There seems to be a lot of love and loss on this record. Living for the Ones is perhaps the most potent example of this, a cruising rock number that belies her grief. “I lost my brother in 2009,” she says. “Every day, when I want to complain about something that didn’t quite work out, I open my eyes and say: I’m living for the ones who didn’t get to make it.” Another “huge loss” for Raitt was the death of Prine from Covid complications in 2020. She had him in mind when she wrote Down the Hall, an introspective acoustic ballad inspired by a New York Times piece she read about a prison hospice programme. It prompts tears as she talks about it. “I just put myself there and created a character, like John Prine did with Angel of Montgomery,” she says.

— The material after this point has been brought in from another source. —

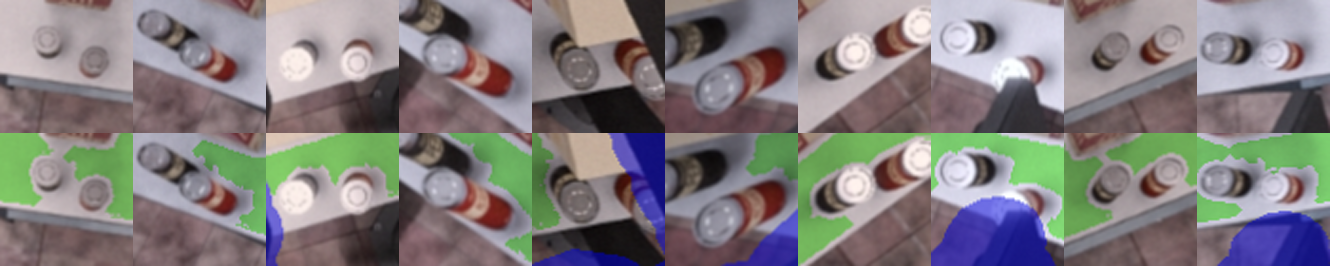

Her enthusiasm is as boundless as it has ever been, urged onwards by these losses. Next month, she hits the road in the US with the gospel legend Mavis Staples. Suffice to say, she is raring to go after nearly two years of the pandemic. “When I play my first live show, where I hear the audience clap and actually look out there and see real people? I’ve never appreciated doing this more than I do right now.”